At the beginning of the trip I was nervous, but then the whole bus began singing and clapping. Ustath Rashid's students were wonderfully jubilant; watching them I burned with anticipation to be at university. A couple of girls were pulled up to dance. With eyes downcast they shook their hips and twirled their hands in the air. Passing cars blew their horns. We were like a wedding party.

Kareem and I were sitting in the back, Ustath Rashid in the front, occasionally looking back at us and smiling. When the dancing and the clapping subsided, a chant took hold: al-Doctor, al-Doctor, al-Doctor… We didn't stop until Ustath Rashid stood up and turned to face us.

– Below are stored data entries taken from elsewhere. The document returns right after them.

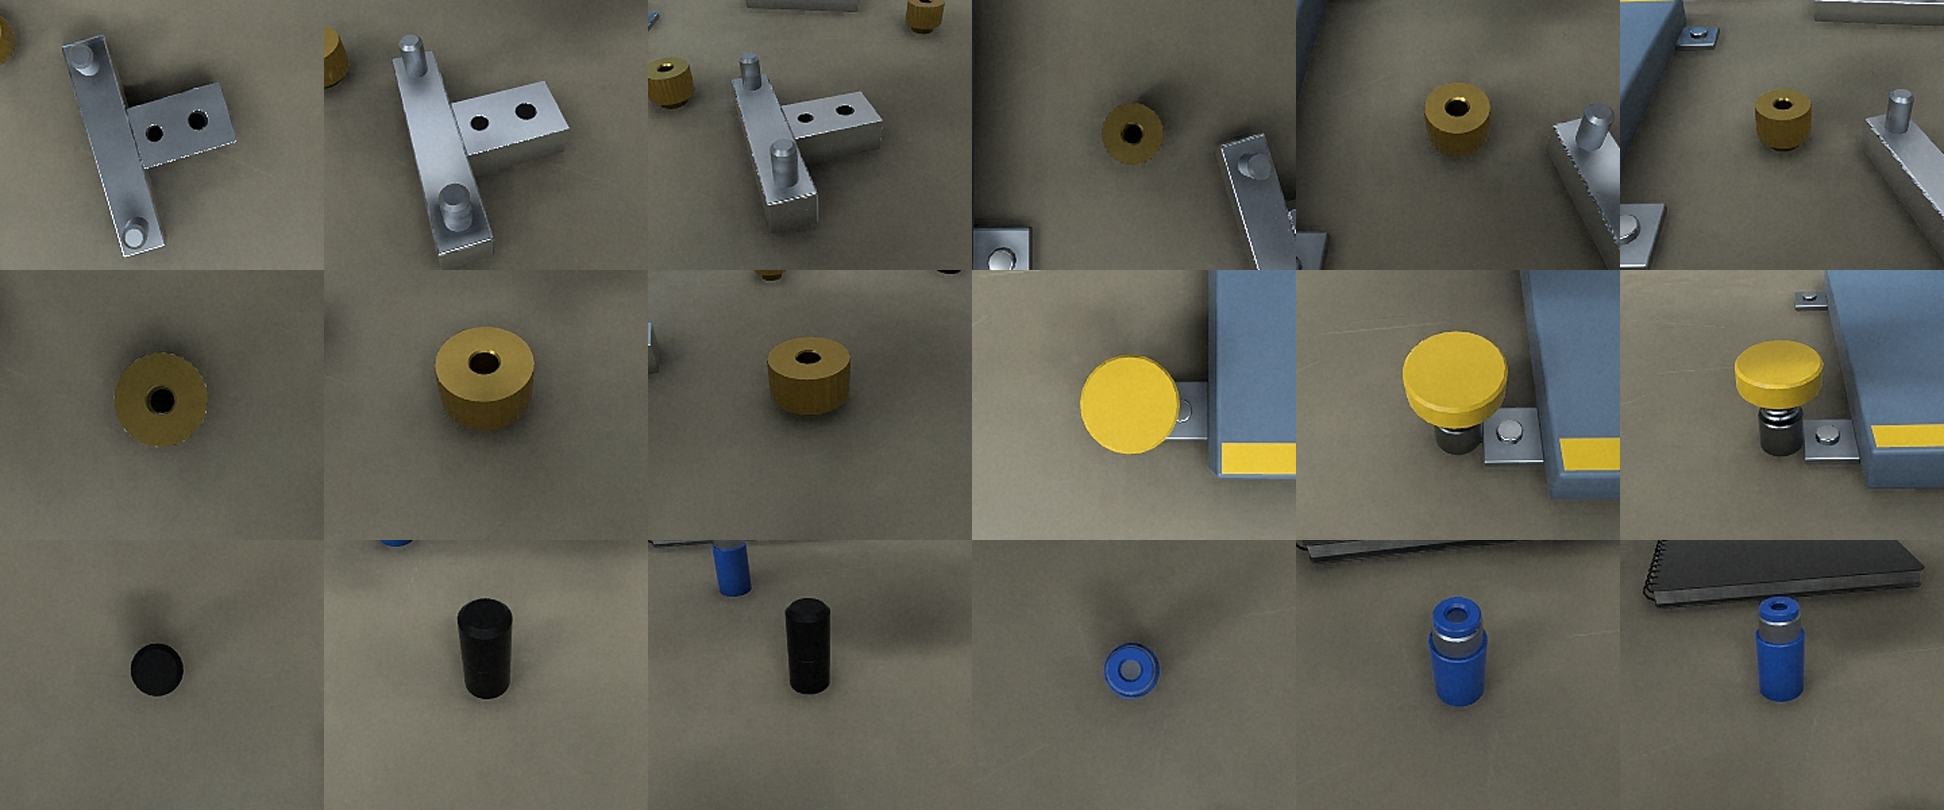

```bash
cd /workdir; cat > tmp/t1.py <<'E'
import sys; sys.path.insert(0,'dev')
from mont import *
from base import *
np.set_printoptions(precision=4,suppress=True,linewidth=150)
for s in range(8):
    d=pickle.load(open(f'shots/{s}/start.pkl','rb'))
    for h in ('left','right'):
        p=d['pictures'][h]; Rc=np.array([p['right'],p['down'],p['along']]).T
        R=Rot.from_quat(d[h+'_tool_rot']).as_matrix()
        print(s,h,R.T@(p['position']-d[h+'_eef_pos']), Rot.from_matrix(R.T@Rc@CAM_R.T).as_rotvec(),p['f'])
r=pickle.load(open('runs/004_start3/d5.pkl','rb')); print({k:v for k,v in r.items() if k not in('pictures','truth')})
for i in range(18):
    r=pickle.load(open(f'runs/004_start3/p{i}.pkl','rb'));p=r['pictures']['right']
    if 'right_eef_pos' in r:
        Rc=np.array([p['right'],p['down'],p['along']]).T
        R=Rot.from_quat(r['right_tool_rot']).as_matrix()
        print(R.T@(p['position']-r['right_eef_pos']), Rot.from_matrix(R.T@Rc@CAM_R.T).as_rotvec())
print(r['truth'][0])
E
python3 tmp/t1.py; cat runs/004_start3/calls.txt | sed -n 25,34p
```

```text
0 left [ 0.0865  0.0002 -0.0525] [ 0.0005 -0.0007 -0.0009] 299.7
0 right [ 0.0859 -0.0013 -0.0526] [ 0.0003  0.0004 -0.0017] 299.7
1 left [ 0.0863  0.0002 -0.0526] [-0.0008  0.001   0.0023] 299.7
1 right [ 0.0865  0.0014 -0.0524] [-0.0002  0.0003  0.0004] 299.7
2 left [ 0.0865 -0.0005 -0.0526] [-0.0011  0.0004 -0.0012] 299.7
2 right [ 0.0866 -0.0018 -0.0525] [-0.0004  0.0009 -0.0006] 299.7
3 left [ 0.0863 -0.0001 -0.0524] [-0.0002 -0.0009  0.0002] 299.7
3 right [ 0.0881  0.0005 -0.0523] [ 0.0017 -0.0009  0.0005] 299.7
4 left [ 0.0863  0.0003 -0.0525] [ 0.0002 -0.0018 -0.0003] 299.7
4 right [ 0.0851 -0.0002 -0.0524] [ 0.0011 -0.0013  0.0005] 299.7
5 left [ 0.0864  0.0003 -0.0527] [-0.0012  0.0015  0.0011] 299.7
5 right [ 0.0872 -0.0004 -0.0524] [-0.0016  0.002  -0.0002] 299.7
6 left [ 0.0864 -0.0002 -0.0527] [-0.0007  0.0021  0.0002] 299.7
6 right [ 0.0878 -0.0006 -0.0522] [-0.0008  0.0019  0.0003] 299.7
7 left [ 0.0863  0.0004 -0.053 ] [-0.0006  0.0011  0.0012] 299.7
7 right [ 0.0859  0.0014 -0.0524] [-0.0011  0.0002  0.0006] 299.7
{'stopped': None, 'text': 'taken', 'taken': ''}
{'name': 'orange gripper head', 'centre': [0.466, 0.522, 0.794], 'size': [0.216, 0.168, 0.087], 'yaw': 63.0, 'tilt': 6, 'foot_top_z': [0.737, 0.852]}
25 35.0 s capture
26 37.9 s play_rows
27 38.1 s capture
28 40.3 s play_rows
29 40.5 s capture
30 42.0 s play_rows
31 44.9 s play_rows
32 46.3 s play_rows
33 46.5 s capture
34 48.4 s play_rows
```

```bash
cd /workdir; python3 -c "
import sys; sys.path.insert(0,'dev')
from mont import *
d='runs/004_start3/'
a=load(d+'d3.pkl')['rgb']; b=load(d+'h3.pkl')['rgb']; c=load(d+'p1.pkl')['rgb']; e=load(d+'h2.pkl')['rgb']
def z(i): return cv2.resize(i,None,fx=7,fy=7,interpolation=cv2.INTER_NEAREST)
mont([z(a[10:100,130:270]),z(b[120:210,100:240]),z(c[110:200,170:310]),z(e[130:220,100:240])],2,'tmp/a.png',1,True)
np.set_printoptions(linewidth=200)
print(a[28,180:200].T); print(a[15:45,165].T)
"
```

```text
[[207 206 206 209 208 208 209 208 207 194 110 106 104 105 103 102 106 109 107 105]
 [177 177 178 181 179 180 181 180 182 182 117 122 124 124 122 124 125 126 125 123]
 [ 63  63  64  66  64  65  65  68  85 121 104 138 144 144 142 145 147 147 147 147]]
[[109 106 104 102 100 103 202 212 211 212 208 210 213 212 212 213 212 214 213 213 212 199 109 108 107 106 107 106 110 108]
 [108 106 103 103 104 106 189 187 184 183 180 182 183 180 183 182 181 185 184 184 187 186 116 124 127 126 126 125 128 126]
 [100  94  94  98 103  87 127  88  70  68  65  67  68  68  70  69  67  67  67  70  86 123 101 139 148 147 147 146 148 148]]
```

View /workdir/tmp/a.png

'I am truly honoured to have such an orderly, well-mannered and respectable group of students. I would just like to know where you unruly bunch have hidden them.'

We all laughed, clapping and whistling as loudly as we could.

'The city of Lepcis Magna was founded by people from Tyre

' LEBANON.'

'Yes – very good – modern-day Lebanon. Subsequently it became Phoenician, then, of course, Roman, when it was made famous by its loyal son, Emperor Sep…'

'SEPTIMIUS SEVERUS.'

'Yes, our Grim African, both a source of pride and shame.'

'PRIDE PRIDE/

'Well, if you insist.'

Then the bus turned down a dirt road that led to the sea.

'Welcome to Lepcis,' Ustath Rashid announced.

He seemed transformed. Stepping down from the bus, smiling at the abandoned city scattered by the lapping sea, its twisted columns like heavy sleeping giants by the shore, he gave a deep sigh and recited a poem:

Why this emptiness after joy?

Why this ending after glory?

Why this nothingness where once was a city?

Who will answer? Only the wind

Which steals the chantings of priests

And scatters the souls once gathered.

Some of his students clapped. He smiled, bowed, blushing.

'Sidi Mahrez's lamentation for Carthage could have equally applied to Lepcis,' he said marching ahead.

We all struggled to keep up.

He took us to see a broken frieze that displayed part of the Emperor's name. Absence was everywhere. Arches stood without the walls and roofs of the shops they had once belonged to and seemed, in the empty square under the open sky, like old men trying to remember where they were going. Coiled ivy and clusters of grapes were carved into their stone. White-stone-cobbled streets – some heading towards the sea, others into the surrounding green desert – marched bravely into the rising sand that erased them. Ferns, grass and wild sage shot through the stone-paved floor. Palm trees bowed like old gossiping women at the edges of the city.